Concept: Automated asymmetry detection in digital mammography using u-net deep learning network

Introduced by Ensi Khalili Pooya, n30.khalili@gmail.com and Ashkan Yousefi, PhD, ashkan.yousefi@berkeley.edu.

Introduction:

Population-based breast cancer screening programs with mammography have proven to reduce mortality and morbidity associated with advanced stage of disease.

Screening mammography included two views of each breast (craniocaudal-CC and mediolateral oblique-MLO). One of the suspicious mammographic findings for mass is asymmetries, findings that represent unilateral deposition of fibroglandulair tissue not confirming completely to definition of a mass. Asymmetries are classified in four groups: 1. Asymmetry : as an area of fibroglandulair tissue visible on only one mammographic projection, mostly caused by superimposition of normal breast tissue.2. Focal Asymmetry: visible on two projections, hence a real find in rather than superposition.3. Global Asymmetry: consisting of an asymmetry over at least one-quarter of breast and is usually a normal variant.4. Developing Asymmetry: new, larger and more conspicuous than on a previous examination.

Among these four types we want to work on type 2(Focal Asymmetry) because this type has to be differentiated from the mass. For this reason radiologists request additional view, Focal Compression Magnification view (FCMV), from the desired Focal Asymmetry to see if there is a real mass under it(asymmetry does not resolve in FCMV) or not . Each additional view has radiation dose equal to one chest X-ray.

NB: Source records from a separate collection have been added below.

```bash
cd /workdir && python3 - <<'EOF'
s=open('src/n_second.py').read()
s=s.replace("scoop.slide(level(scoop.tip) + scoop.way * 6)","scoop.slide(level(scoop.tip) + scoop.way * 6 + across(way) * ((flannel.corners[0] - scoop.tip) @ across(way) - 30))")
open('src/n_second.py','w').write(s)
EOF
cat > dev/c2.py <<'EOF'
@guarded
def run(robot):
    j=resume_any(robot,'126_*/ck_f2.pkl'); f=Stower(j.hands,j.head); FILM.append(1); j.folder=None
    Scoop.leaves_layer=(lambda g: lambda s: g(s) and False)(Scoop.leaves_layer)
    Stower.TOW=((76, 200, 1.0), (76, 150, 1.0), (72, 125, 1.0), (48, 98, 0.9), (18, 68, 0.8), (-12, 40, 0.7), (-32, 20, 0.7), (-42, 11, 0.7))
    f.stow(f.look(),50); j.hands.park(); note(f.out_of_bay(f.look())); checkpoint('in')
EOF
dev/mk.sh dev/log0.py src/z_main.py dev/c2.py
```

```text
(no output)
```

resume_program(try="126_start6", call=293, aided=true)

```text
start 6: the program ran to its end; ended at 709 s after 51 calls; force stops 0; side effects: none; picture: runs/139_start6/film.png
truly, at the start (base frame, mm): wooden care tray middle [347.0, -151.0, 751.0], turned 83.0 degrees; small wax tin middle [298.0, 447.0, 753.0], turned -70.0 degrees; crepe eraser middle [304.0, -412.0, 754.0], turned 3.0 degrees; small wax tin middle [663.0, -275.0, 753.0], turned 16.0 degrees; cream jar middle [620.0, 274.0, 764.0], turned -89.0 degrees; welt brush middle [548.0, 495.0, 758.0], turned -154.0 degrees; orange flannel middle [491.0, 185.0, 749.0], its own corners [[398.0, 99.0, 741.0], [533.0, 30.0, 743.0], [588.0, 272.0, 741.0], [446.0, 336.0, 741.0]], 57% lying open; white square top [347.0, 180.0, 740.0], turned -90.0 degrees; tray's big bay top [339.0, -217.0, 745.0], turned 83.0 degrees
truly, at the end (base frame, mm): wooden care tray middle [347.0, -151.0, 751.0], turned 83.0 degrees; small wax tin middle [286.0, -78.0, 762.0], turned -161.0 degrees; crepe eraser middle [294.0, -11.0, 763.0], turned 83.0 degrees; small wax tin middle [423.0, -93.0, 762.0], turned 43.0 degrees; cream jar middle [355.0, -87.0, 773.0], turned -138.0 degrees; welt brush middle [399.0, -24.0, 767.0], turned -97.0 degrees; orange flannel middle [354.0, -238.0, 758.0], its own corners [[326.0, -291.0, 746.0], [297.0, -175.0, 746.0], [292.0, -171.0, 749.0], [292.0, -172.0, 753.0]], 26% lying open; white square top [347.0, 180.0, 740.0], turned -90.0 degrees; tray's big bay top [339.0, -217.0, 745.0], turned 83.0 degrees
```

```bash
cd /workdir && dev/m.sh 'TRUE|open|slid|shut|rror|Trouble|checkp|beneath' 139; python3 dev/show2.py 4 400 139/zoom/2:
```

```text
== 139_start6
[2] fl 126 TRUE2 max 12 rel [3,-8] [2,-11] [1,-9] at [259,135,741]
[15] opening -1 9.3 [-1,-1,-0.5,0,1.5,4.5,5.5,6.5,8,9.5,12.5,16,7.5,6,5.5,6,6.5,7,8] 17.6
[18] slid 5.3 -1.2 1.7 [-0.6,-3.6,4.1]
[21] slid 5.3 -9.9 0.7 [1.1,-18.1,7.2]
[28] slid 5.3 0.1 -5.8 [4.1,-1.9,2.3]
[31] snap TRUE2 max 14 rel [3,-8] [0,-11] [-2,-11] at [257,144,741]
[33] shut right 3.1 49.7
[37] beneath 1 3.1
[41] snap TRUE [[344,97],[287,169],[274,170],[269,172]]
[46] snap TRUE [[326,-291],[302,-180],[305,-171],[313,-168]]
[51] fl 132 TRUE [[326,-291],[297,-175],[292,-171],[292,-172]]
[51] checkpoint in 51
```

In this study we aim to produce AI algorithm to detect Focal Asymmetries, with accuracy similar to an expert radiologist, which can predict the probability of being resolved in FCMV (low/high probability). This computer-aided detection system help radiologist to evaluate mammographic exams faster and also reduce the number of requests for FCMV in order to reduce radiation exposure dose to patients.

Patient selection :

This study will conduct with anonymized data retrospectively collected from our institutional archive.

Digital mammogram exams from women attending the screening program at our hospital for diagnostic purposes from 2016 to present.

All exams are bilateral and included two views (craniocaudal CC and mediolateral oblique MLO).

The images were acquired by HOLOGIC, USA.

Conclusion:

In this abstract we presented computer-aided detection and decision system which can detect Focal Asymmetries in digital mammography and can predict which one has low probability to resolve in FCMV so radiologists must take additional projection from them and which one has high probability and radiologists can overlook.

This strategy reduces exposure radiation dose to patients and also reduce the number of patients recall to a hospital and reduce costs.